Doch Techno ist nicht unbedingt in Deutschland entstanden, sondern wurde maßgeblich in den USA in Städten wie Chicago und Detroit von DJs wie Juan Atkins oder Jeff Mills geprägt. Dabei gibt es zahlreiche verschiedene Stile (House, Goa, Gabba etc.), die oft an bestimmten Orten entstanden sind und ganz konkrete Charakteristika aufweisen. Für all das war Deutschland ein Sprungbrett, denn "erst in Berlin ist das Prinzip Clubkultur gewachsen. Das heißt, es wurden Diskotheken angemietet, in denen ganz bestimmte Formen von Musik gespielt wurden", erklärt Kühn.
Vorläufer von Techno, den Kühn allgemein als "eine Form von elektronischer Tanzmusik" bezeichnet, liegen aber durchaus in Deutschland. Wie zuvor schon der US-Amerikaner John Cage, experimentierte auch der avantgardistische Komponist Karlheinz Stockhausen in den 1950er Jahren mit elektronischen Klängen und Techniken. In den 1970ern waren es dann deutsche Bands wie Tangerine Dream und Kraftwerk, die Pionierarbeit für die elektronische Musik verrichteten, das Genre des Elektro-Pop maßgeblich prägten und zahlreiche Bands der 1980er wie Depeche Mode, David Bowie und New Order stark beeinflussten.
Techno zwischen Mainstream und Underground
Definieren zu wollen, wo Techno anfängt und aufhört und wie sich Mainstream und Underground unterscheiden, erachtet Jan-Michael Kühn als sehr komplex, denn "die Technoszene damals war keine homogene Musikszene von Personen, die alle dasselbe wollten." So gab es Künstler wie Dr. Motte, WestBam oder DJ Marusha, die den Techno für eine große Masse zugänglich machen wollten. Für die Popularität von Techno in den 1990ern sprechen auch Erfolge von Bands wie Scooter oder stetig wachsende Events wie die Loveparade.
Das, was man als "Underground" bezeichnen würde, findet eher in den Clubs statt, die für einen bestimmten Stil stehen und in denen lange Mixe und keine einzelnen Songs laufen. So resümiert Kühn: "Der richtige Mainstream ist in den Clubs eigentlich nie angekommen, weil er da nicht leben kann." Viele Clubs in Deutschland, wie zum Beispiel auch das berühmte Berliner Berghain, bleiben sich in ihrer Kultur treu - auch, wenn sie laut Kühn mit einem anderen Konzept bestimmt noch mehr Geld verdienen könnten.

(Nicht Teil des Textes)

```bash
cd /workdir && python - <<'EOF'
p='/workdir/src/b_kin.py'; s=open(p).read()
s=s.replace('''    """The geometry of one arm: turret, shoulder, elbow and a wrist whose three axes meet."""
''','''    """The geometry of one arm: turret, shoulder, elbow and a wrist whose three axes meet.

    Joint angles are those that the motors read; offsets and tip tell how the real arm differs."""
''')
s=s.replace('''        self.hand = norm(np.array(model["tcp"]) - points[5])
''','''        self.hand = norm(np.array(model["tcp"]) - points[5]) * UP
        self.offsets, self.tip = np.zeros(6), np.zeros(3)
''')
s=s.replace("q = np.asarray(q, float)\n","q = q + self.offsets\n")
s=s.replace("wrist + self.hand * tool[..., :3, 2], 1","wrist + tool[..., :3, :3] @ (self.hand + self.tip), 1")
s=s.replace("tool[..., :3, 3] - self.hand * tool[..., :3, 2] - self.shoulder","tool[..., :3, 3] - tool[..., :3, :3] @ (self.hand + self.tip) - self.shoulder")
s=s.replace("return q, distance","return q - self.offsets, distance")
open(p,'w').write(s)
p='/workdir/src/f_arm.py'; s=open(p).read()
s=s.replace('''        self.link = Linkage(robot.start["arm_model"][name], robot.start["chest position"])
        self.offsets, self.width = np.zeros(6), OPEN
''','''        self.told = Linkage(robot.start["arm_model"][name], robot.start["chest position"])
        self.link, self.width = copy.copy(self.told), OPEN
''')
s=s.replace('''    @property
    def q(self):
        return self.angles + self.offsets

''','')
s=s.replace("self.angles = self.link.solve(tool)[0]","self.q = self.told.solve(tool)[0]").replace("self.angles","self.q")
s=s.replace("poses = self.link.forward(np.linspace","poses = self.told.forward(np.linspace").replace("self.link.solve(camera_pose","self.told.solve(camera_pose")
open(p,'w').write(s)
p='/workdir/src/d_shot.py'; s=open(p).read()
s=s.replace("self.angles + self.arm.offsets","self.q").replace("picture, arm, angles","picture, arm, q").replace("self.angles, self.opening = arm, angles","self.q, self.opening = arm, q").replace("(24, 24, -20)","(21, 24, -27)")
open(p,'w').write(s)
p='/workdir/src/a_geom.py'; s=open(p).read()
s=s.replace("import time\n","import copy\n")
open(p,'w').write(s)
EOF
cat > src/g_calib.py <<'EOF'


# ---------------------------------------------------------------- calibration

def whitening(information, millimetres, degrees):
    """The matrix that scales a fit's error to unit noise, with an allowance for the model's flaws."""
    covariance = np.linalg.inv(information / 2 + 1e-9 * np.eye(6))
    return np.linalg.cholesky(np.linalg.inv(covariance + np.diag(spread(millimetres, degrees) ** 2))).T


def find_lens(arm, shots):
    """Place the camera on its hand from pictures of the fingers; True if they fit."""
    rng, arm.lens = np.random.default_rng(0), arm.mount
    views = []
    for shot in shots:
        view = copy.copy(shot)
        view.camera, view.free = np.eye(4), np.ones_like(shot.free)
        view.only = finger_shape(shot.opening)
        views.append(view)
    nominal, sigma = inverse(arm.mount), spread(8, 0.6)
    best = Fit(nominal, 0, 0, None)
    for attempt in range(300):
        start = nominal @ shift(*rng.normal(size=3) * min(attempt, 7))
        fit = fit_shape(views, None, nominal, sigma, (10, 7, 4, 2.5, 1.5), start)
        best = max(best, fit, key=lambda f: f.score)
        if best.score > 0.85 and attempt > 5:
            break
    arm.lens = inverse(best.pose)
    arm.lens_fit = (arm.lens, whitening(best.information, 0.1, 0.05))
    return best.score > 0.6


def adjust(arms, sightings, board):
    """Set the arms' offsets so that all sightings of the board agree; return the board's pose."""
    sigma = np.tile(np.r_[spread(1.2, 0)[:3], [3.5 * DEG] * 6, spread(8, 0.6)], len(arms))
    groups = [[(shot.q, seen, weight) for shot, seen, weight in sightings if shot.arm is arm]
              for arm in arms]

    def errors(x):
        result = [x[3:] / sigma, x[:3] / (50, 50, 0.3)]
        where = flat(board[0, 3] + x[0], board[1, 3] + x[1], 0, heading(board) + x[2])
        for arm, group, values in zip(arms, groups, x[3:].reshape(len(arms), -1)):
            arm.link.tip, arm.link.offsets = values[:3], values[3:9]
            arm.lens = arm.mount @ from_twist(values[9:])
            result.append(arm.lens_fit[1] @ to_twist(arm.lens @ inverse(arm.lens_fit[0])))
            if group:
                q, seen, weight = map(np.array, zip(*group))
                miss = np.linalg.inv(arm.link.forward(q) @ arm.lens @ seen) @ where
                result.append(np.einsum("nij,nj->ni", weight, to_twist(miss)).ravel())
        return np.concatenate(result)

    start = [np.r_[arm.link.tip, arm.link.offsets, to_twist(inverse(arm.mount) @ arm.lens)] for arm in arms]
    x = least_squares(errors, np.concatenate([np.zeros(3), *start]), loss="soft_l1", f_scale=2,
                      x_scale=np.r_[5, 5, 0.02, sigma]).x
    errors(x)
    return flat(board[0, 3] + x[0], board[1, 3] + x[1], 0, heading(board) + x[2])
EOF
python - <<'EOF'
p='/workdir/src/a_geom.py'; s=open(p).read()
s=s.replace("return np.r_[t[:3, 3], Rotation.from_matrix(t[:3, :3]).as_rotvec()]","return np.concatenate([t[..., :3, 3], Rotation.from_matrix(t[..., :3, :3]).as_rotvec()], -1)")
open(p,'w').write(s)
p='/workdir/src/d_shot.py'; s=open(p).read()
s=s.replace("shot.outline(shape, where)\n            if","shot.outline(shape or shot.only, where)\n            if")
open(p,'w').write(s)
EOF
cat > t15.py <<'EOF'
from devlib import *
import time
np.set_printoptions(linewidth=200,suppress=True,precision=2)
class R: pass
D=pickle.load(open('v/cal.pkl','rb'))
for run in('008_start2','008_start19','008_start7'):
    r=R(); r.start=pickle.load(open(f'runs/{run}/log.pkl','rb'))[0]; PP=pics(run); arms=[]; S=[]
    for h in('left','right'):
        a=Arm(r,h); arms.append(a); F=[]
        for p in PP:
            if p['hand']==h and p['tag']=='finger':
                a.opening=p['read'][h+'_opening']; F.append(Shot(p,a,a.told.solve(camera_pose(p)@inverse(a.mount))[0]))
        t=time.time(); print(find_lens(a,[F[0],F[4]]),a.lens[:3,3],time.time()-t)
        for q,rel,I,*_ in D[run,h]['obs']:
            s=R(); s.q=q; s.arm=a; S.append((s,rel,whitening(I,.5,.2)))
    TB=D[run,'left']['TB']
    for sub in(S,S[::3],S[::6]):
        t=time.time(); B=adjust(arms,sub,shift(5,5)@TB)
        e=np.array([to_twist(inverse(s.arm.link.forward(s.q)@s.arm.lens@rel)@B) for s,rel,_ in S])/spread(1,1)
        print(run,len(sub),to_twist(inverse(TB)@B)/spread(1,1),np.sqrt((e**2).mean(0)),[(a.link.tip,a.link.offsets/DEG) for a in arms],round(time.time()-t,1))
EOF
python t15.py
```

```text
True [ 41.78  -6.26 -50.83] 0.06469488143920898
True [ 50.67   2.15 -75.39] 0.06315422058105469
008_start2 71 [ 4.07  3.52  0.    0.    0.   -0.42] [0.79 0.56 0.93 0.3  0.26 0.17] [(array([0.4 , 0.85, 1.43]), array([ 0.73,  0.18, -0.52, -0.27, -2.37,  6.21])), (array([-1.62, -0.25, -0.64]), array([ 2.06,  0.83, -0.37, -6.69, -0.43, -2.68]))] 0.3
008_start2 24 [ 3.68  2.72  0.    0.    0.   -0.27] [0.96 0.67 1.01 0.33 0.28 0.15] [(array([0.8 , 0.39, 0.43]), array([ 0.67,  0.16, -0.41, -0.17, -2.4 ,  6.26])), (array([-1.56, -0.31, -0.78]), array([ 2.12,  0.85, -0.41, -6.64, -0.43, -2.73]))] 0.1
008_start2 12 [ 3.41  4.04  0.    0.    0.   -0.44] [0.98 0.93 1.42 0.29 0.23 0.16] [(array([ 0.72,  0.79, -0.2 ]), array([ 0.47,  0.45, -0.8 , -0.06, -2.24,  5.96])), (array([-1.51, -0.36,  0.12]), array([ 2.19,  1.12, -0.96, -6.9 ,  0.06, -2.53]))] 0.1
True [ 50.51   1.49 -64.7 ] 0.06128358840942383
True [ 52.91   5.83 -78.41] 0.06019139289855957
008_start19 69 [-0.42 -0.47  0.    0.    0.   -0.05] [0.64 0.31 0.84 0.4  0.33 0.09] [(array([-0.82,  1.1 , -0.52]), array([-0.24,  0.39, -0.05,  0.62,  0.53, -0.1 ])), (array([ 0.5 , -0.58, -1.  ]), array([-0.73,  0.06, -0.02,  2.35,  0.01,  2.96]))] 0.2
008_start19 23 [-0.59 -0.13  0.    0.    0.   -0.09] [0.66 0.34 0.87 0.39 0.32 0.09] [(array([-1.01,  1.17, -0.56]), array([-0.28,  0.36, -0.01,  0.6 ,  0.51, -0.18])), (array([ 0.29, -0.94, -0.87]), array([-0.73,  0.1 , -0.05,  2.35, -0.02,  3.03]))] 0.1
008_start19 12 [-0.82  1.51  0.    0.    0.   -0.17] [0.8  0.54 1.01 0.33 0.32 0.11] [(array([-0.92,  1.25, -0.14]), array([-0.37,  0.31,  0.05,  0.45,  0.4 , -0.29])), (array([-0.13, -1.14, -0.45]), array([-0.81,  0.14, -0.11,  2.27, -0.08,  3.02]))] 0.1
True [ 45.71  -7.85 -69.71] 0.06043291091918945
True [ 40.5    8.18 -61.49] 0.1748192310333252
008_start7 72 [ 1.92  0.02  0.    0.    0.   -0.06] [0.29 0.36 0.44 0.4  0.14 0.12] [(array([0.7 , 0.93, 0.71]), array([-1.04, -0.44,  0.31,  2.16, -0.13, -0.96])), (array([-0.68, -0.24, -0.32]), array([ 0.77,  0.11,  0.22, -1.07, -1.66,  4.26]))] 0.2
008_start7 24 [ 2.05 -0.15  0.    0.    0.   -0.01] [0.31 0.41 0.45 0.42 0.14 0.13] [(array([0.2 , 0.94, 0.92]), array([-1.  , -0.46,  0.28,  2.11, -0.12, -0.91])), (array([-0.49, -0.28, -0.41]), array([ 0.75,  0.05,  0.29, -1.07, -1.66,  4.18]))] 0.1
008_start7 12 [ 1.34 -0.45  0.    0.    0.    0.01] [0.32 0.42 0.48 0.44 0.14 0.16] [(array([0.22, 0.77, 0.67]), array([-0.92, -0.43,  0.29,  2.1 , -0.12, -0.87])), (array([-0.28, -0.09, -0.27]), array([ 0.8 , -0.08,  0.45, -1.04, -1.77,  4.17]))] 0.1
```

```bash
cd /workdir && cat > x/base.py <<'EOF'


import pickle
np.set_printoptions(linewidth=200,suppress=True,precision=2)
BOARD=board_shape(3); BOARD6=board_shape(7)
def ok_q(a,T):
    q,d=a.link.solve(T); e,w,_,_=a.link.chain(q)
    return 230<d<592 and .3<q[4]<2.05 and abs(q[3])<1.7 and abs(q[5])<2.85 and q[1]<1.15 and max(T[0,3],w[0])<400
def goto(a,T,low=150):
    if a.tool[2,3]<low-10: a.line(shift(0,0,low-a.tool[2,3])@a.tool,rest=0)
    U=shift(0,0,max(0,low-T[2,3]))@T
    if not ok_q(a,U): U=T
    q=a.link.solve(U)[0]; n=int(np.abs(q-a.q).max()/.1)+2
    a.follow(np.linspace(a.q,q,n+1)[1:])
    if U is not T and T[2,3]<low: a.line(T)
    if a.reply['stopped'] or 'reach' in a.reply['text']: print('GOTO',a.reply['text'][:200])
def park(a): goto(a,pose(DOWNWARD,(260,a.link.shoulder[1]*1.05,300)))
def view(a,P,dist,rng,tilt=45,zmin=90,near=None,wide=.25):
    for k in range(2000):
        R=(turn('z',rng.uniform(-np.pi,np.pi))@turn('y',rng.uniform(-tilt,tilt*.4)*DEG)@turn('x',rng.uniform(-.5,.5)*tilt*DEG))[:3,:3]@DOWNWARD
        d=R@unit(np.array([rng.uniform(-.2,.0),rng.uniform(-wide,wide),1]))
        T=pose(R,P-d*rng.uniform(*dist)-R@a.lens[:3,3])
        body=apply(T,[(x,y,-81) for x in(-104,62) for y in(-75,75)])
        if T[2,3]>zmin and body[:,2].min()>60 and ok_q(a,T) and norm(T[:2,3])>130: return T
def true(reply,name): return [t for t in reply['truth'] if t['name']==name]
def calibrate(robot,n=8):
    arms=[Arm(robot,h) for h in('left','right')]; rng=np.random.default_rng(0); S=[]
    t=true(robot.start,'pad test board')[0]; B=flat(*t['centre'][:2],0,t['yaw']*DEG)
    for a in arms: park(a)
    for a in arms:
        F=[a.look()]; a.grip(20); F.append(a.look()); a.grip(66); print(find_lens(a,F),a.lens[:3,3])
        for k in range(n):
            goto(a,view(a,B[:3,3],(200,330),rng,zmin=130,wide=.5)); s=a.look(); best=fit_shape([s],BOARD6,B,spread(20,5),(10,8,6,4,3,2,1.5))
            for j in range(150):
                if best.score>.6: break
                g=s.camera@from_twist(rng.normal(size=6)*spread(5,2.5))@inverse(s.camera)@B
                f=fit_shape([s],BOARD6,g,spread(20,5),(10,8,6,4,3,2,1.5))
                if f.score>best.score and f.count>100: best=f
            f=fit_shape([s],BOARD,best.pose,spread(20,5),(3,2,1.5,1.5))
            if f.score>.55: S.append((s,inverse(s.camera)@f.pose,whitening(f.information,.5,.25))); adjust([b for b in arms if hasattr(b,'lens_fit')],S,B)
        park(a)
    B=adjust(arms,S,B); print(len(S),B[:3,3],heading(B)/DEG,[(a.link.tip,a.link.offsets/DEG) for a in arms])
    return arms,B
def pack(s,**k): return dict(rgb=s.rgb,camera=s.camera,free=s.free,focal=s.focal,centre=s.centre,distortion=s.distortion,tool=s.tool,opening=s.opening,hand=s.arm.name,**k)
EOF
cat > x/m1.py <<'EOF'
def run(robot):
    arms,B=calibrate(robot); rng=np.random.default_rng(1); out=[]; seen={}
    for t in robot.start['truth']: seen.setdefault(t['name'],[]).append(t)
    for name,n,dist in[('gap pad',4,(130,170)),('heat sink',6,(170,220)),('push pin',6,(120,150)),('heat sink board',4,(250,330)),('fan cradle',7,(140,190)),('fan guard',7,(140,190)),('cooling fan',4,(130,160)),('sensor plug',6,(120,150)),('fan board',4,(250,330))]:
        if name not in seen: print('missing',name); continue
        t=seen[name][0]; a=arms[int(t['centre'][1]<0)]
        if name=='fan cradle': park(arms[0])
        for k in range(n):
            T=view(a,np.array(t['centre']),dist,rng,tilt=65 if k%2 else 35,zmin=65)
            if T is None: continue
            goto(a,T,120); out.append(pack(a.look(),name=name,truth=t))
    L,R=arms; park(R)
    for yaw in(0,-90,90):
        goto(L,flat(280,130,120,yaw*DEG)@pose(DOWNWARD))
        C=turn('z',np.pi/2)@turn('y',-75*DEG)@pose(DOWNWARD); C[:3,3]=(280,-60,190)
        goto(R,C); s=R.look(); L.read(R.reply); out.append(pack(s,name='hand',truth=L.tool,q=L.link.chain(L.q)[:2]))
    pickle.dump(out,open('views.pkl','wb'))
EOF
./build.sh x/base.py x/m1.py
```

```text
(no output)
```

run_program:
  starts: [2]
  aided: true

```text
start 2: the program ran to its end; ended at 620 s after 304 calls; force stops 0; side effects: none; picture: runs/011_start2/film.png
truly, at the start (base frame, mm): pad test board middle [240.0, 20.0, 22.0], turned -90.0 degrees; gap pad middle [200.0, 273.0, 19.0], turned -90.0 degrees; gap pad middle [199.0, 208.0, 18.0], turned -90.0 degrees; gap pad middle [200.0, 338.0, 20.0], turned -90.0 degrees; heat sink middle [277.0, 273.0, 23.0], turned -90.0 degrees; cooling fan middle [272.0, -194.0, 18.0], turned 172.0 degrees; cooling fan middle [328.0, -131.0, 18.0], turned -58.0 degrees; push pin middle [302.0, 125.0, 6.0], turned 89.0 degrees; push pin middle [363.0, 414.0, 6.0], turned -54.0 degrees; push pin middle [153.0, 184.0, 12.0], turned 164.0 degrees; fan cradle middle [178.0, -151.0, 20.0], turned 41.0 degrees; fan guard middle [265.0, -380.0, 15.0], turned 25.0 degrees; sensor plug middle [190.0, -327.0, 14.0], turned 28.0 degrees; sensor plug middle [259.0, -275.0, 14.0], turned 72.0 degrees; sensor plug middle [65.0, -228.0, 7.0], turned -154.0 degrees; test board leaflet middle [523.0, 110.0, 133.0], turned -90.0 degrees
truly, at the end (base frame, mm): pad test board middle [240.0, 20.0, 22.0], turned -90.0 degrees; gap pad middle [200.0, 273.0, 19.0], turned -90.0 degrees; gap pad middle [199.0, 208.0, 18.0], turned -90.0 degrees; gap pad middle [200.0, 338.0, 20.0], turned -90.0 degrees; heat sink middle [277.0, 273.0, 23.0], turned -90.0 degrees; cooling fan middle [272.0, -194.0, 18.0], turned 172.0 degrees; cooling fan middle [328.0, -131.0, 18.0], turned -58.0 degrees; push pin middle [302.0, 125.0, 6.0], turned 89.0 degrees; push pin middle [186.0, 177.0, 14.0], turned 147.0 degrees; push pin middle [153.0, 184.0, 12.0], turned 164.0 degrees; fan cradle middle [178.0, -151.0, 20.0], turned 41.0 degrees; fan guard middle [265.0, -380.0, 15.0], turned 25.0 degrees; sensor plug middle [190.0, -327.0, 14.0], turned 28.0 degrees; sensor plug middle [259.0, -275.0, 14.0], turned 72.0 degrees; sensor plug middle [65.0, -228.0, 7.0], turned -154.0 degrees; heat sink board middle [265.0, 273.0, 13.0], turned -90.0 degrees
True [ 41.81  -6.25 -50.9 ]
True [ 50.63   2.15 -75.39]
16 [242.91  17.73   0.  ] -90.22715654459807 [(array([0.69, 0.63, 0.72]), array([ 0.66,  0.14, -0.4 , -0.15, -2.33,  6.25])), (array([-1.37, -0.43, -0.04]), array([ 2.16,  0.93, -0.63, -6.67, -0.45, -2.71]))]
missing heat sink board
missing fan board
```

Fest steht für Kühn auch, dass sich leektronische Musik in den letzten Jahren immer größerer Beliebtheit erfreut. Dies zeigen Erfolge von Künstlern wie Avicii, David Guetta oder auch die Popularität der Deutschen Felix Jaehn und Robin Schulz. Doch deren Musik würde es öfter auf Konzerten, statt in Clubs zu hören geben, so Kühn. Aber der Elektro-Boom der letzten Jahre hat eine wichtige Veränderung mit sich gebracht: Wo früher Singer-Songwriter und Bands maßgeblich den Ton angaben, haben sich mittlerweile DJs als ebenbürtige Künstler im Musikbusiness etabliert.
Jan-Michael Kühn (1980) ist promovierter Soziologe, Blogger, legt als DJ Fresh Meat auf und veröffentlichte kürzlich seine Doktorarbeit als Buch unter dem Titel "Die Wirtschaft der Techno-Szene".